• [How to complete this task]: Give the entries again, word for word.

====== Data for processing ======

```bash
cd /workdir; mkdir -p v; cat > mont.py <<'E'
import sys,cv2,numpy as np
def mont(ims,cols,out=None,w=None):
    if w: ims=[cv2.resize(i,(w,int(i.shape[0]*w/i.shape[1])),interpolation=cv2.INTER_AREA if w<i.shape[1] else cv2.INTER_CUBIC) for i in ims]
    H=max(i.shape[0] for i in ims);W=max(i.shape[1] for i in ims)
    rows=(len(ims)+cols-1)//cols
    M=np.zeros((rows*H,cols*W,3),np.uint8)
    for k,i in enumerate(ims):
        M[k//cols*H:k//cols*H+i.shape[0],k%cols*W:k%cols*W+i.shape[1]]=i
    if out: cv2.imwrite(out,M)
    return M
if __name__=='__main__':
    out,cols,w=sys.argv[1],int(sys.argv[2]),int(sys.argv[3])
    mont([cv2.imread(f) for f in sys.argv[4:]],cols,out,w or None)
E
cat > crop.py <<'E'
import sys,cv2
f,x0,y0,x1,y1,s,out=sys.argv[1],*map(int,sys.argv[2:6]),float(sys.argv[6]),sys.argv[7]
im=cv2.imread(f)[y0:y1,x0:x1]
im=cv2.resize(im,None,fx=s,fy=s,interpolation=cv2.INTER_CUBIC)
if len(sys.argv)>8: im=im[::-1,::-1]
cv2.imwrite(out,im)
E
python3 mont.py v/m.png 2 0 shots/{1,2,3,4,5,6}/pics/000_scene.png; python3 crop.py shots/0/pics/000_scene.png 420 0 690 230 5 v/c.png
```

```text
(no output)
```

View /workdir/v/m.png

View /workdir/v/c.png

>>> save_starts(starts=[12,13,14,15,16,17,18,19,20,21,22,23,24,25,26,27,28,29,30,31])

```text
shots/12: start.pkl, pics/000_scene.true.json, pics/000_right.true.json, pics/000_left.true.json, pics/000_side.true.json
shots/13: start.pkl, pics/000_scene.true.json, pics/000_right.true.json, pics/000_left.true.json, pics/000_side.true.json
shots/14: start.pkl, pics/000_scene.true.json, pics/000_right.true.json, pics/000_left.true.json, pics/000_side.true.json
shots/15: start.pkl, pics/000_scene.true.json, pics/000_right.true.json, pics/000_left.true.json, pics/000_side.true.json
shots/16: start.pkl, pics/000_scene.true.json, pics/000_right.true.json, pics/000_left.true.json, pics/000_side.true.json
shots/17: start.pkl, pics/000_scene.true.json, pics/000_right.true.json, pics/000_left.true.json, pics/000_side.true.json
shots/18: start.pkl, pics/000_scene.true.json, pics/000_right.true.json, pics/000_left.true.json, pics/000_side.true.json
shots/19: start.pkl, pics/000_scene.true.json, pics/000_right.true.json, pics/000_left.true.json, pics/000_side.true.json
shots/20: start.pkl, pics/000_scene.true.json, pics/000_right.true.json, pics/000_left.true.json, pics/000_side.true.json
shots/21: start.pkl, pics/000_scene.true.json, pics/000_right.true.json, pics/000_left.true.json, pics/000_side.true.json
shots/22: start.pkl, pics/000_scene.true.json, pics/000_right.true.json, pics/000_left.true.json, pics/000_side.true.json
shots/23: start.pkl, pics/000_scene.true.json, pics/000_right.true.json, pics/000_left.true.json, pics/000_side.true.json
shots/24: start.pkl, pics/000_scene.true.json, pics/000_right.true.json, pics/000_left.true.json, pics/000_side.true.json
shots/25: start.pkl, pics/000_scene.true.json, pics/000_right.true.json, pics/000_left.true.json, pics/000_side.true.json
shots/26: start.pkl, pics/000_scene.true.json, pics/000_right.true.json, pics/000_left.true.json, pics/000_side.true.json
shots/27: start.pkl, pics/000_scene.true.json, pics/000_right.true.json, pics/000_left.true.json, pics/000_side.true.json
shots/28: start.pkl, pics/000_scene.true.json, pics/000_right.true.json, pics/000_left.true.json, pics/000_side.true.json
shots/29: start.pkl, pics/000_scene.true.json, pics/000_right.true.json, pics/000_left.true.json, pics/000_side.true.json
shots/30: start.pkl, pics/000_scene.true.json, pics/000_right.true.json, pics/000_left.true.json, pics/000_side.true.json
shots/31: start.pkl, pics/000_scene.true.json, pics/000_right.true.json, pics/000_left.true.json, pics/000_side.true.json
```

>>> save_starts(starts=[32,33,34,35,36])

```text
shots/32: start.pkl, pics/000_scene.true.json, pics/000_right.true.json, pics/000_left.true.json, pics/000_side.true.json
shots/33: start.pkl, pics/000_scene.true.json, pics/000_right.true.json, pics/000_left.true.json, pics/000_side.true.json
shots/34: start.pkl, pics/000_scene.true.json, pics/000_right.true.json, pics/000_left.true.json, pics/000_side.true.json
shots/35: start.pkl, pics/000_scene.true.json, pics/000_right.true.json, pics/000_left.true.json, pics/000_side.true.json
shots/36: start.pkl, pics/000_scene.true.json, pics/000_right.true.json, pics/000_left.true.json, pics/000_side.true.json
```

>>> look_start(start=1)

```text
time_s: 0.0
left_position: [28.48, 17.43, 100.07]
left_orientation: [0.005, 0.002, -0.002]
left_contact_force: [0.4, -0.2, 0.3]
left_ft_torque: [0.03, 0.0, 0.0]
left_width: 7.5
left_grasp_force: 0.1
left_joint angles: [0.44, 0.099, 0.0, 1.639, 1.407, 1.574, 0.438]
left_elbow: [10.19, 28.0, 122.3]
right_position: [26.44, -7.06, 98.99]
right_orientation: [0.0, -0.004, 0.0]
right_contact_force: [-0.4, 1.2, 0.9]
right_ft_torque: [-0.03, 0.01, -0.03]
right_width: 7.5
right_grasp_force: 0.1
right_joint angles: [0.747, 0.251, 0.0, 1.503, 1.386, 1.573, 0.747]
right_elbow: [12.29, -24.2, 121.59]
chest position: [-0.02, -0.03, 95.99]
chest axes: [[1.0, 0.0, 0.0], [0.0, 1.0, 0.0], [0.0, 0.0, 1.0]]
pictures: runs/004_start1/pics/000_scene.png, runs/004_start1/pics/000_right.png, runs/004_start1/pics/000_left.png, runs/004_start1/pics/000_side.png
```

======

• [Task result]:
```bash
cd /workdir; mkdir -p v; cat > mont.py <<'E'
import sys,cv2,numpy as np
def mont(ims,cols,out=None,w=None):
    if w: ims=[cv2.resize(i,(w,int(i.shape[0]*w/i.shape[1])),interpolation=cv2.INTER_AREA if w<i.shape[1] else cv2.INTER_CUBIC) for i in ims]
    H=max(i.shape[0] for i in ims);W=max(i.shape[1] for i in ims)
    rows=(len(ims)+cols-1)//cols
    M=np.zeros((rows*H,cols*W,3),np.uint8)
    for k,i in enumerate(ims):
        M[k//cols*H:k//cols*H+i.shape[0],k%cols*W:k%cols*W+i.shape[1]]=i
    if out: cv2.imwrite(out,M)
    return M
if __name__=='__main__':
    out,cols,w=sys.argv[1],int(sys.argv[2]),int(sys.argv[3])
    mont([cv2.imread(f) for f in sys.argv[4:]],cols,out,w or None)
E
cat > crop.py <<'E'
import sys,cv2
f,x0,y0,x1,y1,s,out=sys.argv[1],*map(int,sys.argv[2:6]),float(sys.argv[6]),sys.argv[7]
im=cv2.imread(f)[y0:y1,x0:x1]
im=cv2.resize(im,None,fx=s,fy=s,interpolation=cv2.INTER_CUBIC)
if len(sys.argv)>8: im=im[::-1,::-1]
cv2.imwrite(out,im)
E
python3 mont.py v/m.png 2 0 shots/{1,2,3,4,5,6}/pics/000_scene.png; python3 crop.py shots/0/pics/000_scene.png 420 0 690 230 5 v/c.png
```

```text
(no output)
```

View /workdir/v/m.png

View /workdir/v/c.png

>>> save_starts(starts=[12,13,14,15,16,17,18,19,20,21,22,23,24,25,26,27,28,29,30,31])

```text
shots/12: start.pkl, pics/000_scene.true.json, pics/000_right.true.json, pics/000_left.true.json, pics/000_side.true.json
shots/13: start.pkl, pics/000_scene.true.json, pics/000_right.true.json, pics/000_left.true.json, pics/000_side.true.json
shots/14: start.pkl, pics/000_scene.true.json, pics/000_right.true.json, pics/000_left.true.json, pics/000_side.true.json
shots/15: start.pkl, pics/000_scene.true.json, pics/000_right.true.json, pics/000_left.true.json, pics/000_side.true.json
shots/16: start.pkl, pics/000_scene.true.json, pics/000_right.true.json, pics/000_left.true.json, pics/000_side.true.json
shots/17: start.pkl, pics/000_scene.true.json, pics/000_right.true.json, pics/000_left.true.json, pics/000_side.true.json
shots/18: start.pkl, pics/000_scene.true.json, pics/000_right.true.json, pics/000_left.true.json, pics/000_side.true.json
shots/19: start.pkl, pics/000_scene.true.json, pics/000_right.true.json, pics/000_left.true.json, pics/000_side.true.json
shots/20: start.pkl, pics/000_scene.true.json, pics/000_right.true.json, pics/000_left.true.json, pics/000_side.true.json
shots/21: start.pkl, pics/000_scene.true.json, pics/000_right.true.json, pics/000_left.true.json, pics/000_side.true.json
shots/22: start.pkl, pics/000_scene.true.json, pics/000_right.true.json, pics/000_left.true.json, pics/000_side.true.json
shots/23: start.pkl, pics/000_scene.true.json, pics/000_right.true.json, pics/000_left.true.json, pics/000_side.true.json
shots/24: start.pkl, pics/000_scene.true.json, pics/000_right.true.json, pics/000_left.true.json, pics/000_side.true.json
shots/25: start.pkl, pics/000_scene.true.json, pics/000_right.true.json, pics/000_left.true.json, pics/000_side.true.json
shots/26: start.pkl, pics/000_scene.true.json, pics/000_right.true.json, pics/000_left.true.json, pics/000_side.true.json
shots/27: start.pkl, pics/000_scene.true.json, pics/000_right.true.json, pics/000_left.true.json, pics/000_side.true.json
shots/28: start.pkl, pics/000_scene.true.json, pics/000_right.true.json, pics/000_left.true.json, pics/000_side.true.json
shots/29: start.pkl, pics/000_scene.true.json, pics/000_right.true.json, pics/000_left.true.json, pics/000_side.true.json
shots/30: start.pkl, pics/000_scene.true.json, pics/000_right.true.json, pics/000_left.true.json, pics/000_side.true.json
shots/31: start.pkl, pics/000_scene.true.json, pics/000_right.true.json, pics/000_left.true.json, pics/000_side.true.json
```

>>> save_starts(starts=[32,33,34,35,36])

```text
shots/32: start.pkl, pics/000_scene.true.json, pics/000_right.true.json, pics/000_left.true.json, pics/000_side.true.json
shots/33: start.pkl, pics/000_scene.true.json, pics/000_right.true.json, pics/000_left.true.json, pics/000_side.true.json
shots/34: start.pkl, pics/000_scene.true.json, pics/000_right.true.json, pics/000_left.true.json, pics/000_side.true.json
shots/35: start.pkl, pics/000_scene.true.json, pics/000_right.true.json, pics/000_left.true.json, pics/000_side.true.json
shots/36: start.pkl, pics/000_scene.true.json, pics/000_right.true.json, pics/000_left.true.json, pics/000_side.true.json
```

>>> look_start(start=1)

```text
time_s: 0.0
left_position: [28.48, 17.43, 100.07]
left_orientation: [0.005, 0.002, -0.002]
left_contact_force: [0.4, -0.2, 0.3]
left_ft_torque: [0.03, 0.0, 0.0]
left_width: 7.5
left_grasp_force: 0.1
left_joint angles: [0.44, 0.099, 0.0, 1.639, 1.407, 1.574, 0.438]
left_elbow: [10.19, 28.0, 122.3]
right_position: [26.44, -7.06, 98.99]
right_orientation: [0.0, -0.004, 0.0]
right_contact_force: [-0.4, 1.2, 0.9]
right_ft_torque: [-0.03, 0.01, -0.03]
right_width: 7.5
right_grasp_force: 0.1
right_joint angles: [0.747, 0.251, 0.0, 1.503, 1.386, 1.573, 0.747]
right_elbow: [12.29, -24.2, 121.59]
chest position: [-0.02, -0.03, 95.99]
chest axes: [[1.0, 0.0, 0.0], [0.0, 1.0, 0.0], [0.0, 0.0, 1.0]]
pictures: runs/004_start1/pics/000_scene.png, runs/004_start1/pics/000_right.png, runs/004_start1/pics/000_left.png, runs/004_start1/pics/000_side.png
```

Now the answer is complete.